What Apple is attempting with this overhaul is to position itself not as a company that bolts AI onto existing products, but as one that thinks of intelligence as foundational. Whether that strategy pays off will depend partly on execution—whether the new Siri actually understands users better than competitors' offerings—and partly on geography. The company's ability to deliver the same experience globally will test whether AI can truly become a universal feature or whether it remains fragmented by borders and regulation.
Notable Quotes
Apple wants AI to become part of the operating system, not a separate destination only available through an app— Francisco Jeronimo, International Data Corporation
The Hearth Conversation Another angle on the story
Why does it matter that Siri is now integrated into the operating system rather than existing as a separate app?
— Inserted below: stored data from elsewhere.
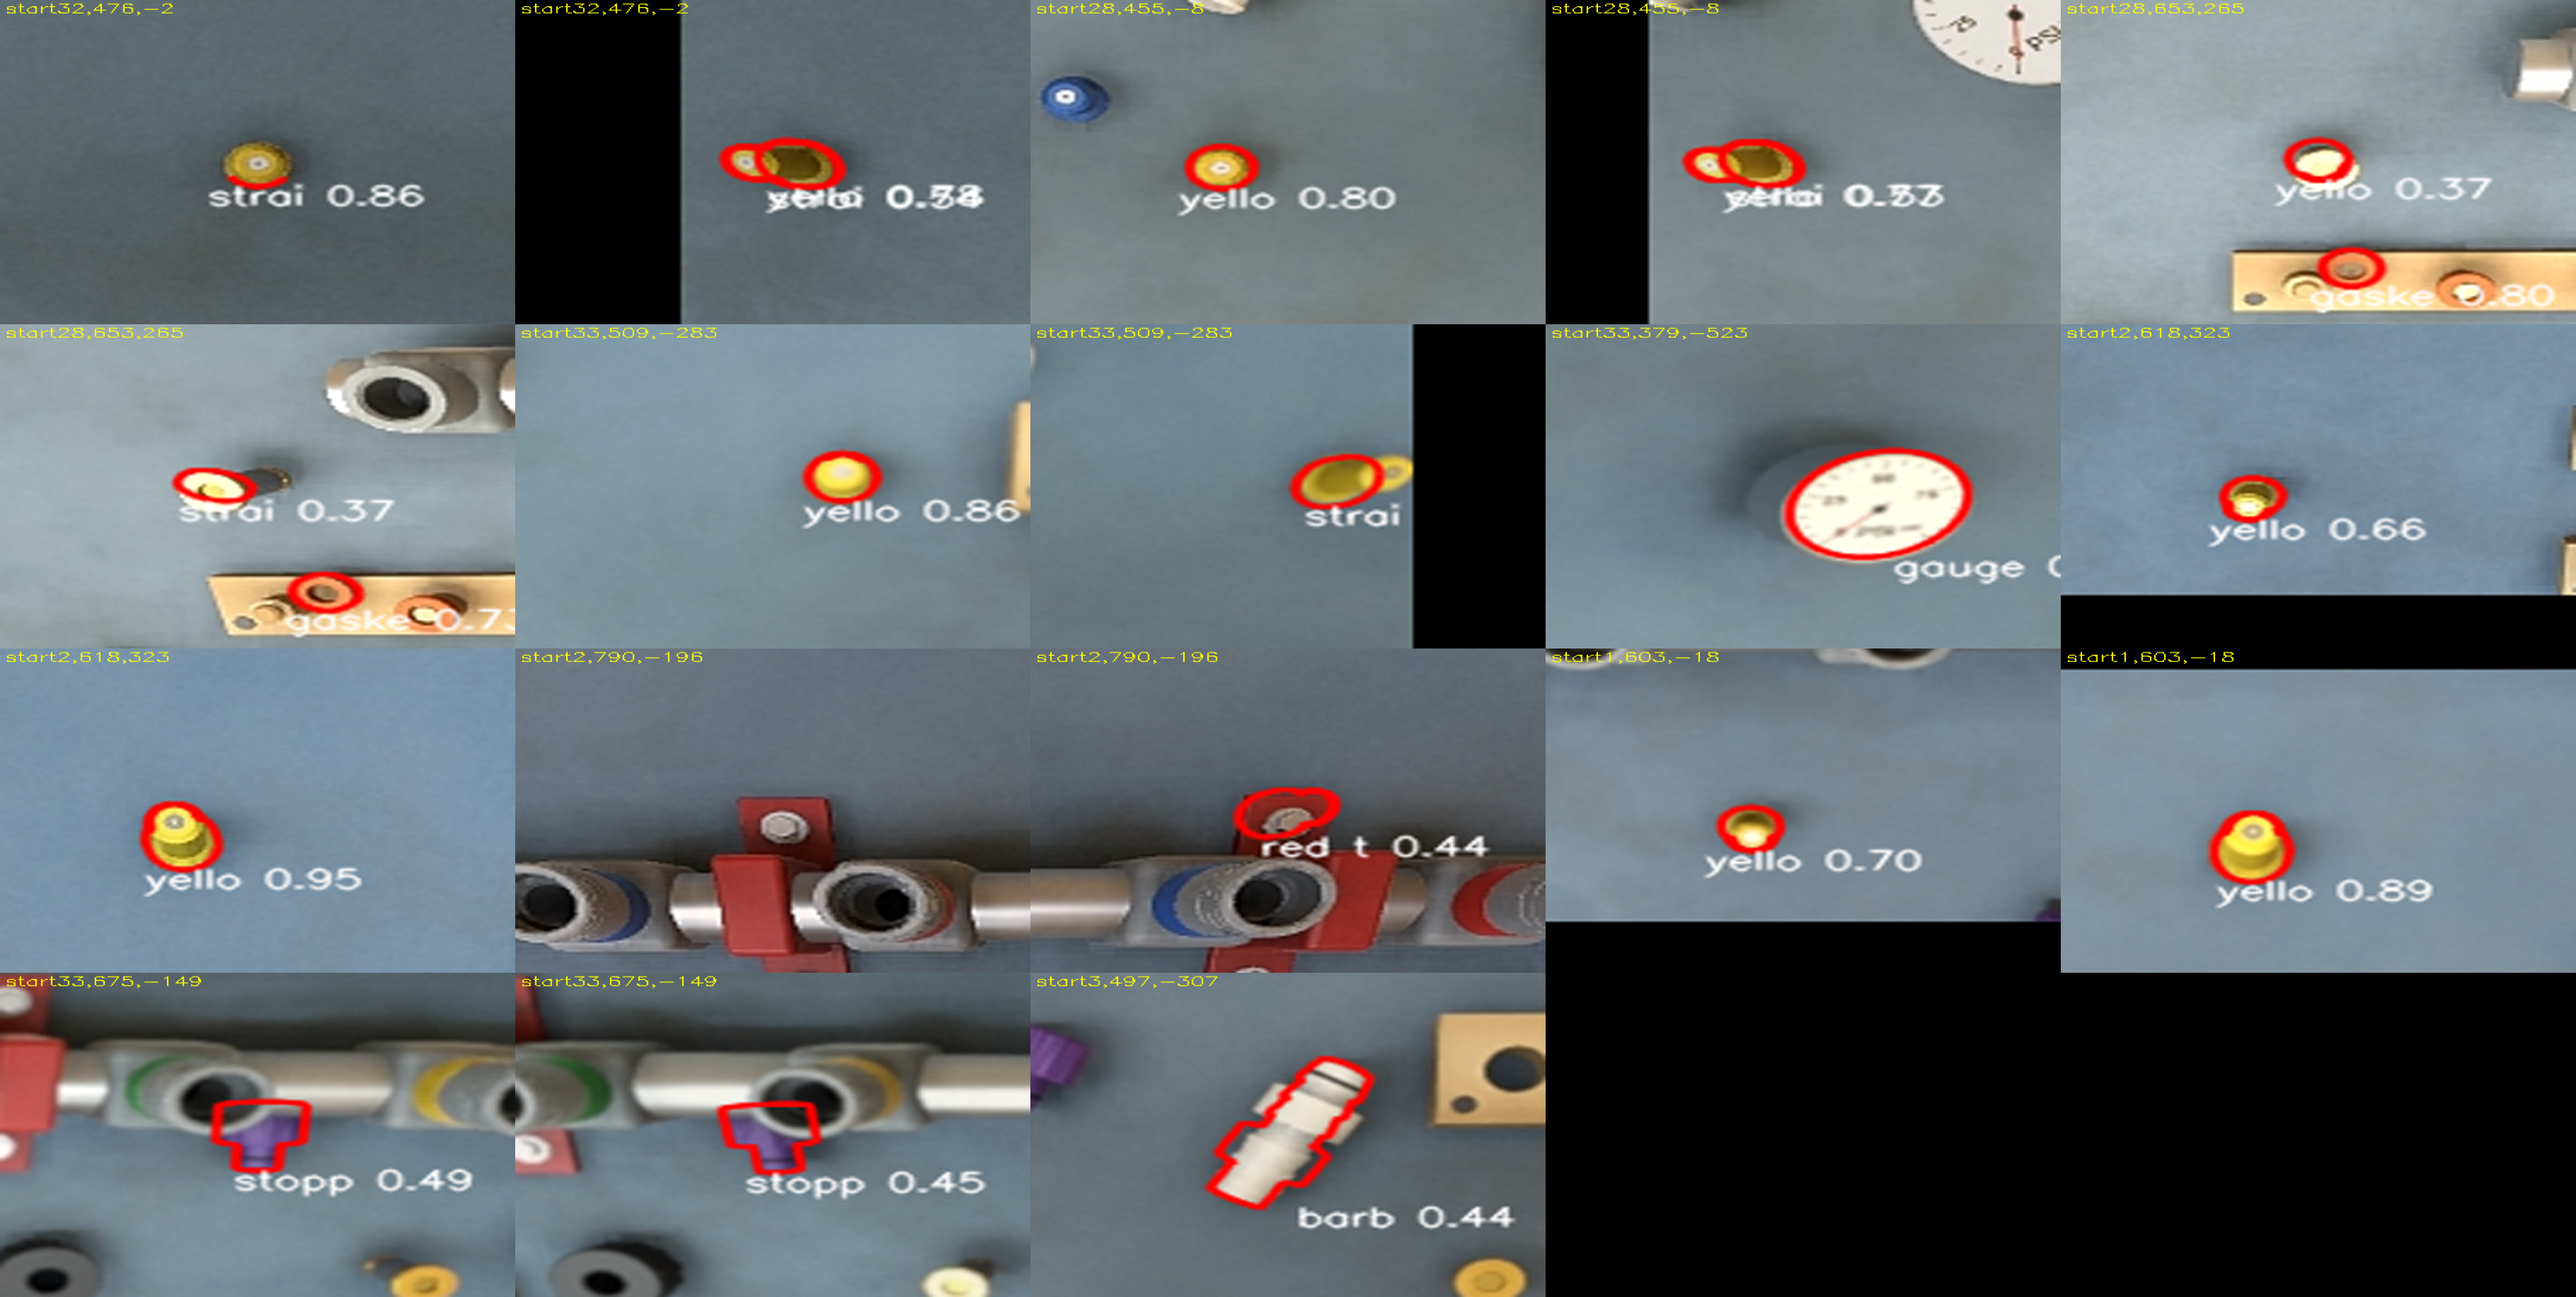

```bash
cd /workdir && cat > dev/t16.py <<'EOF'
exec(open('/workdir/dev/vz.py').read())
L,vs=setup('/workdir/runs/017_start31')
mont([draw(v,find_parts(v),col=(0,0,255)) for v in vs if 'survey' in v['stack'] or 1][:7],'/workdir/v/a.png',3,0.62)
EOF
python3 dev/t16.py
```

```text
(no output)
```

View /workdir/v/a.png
Because it changes what the device is capable of doing without you having to think about it. Right now, you invoke Siri, ask a question, and then you're back where you started. With integration, the assistant is always aware of what you're doing—what app you're in, what you've asked before, what you're trying to accomplish. That awareness lets it help you in ways that feel natural rather than mechanical.
And the use of Google's Gemini model—isn't that surprising? Apple usually builds its own technology.
It is surprising, and it signals something important: Apple decided that getting this right mattered more than building it alone. Gemini is one of the most capable language models available. Rather than spend years developing something comparable, Apple chose to focus on integration and user experience. That's a pragmatic choice, though it does create a dependency.
What about the China delay? Is that just a regulatory hurdle, or does it suggest something deeper?
It's both. Yes, there are regulatory requirements—data has to stay in China, systems need government approval. But it also reveals a fundamental tension: AI systems that work globally are harder to build when different countries have different rules about what data can be collected, how it can be used, and where it can be stored. For Apple, that means the same product can't be the same product everywhere.
Does that fracture hurt Apple's strategy?
It complicates it. The whole point of treating AI as foundational is that it becomes part of what makes Apple devices feel seamless and intuitive. If a fifth of your users can't access that foundation, you're not really delivering on the vision. It's a reminder that even the most powerful companies operate within constraints they don't control.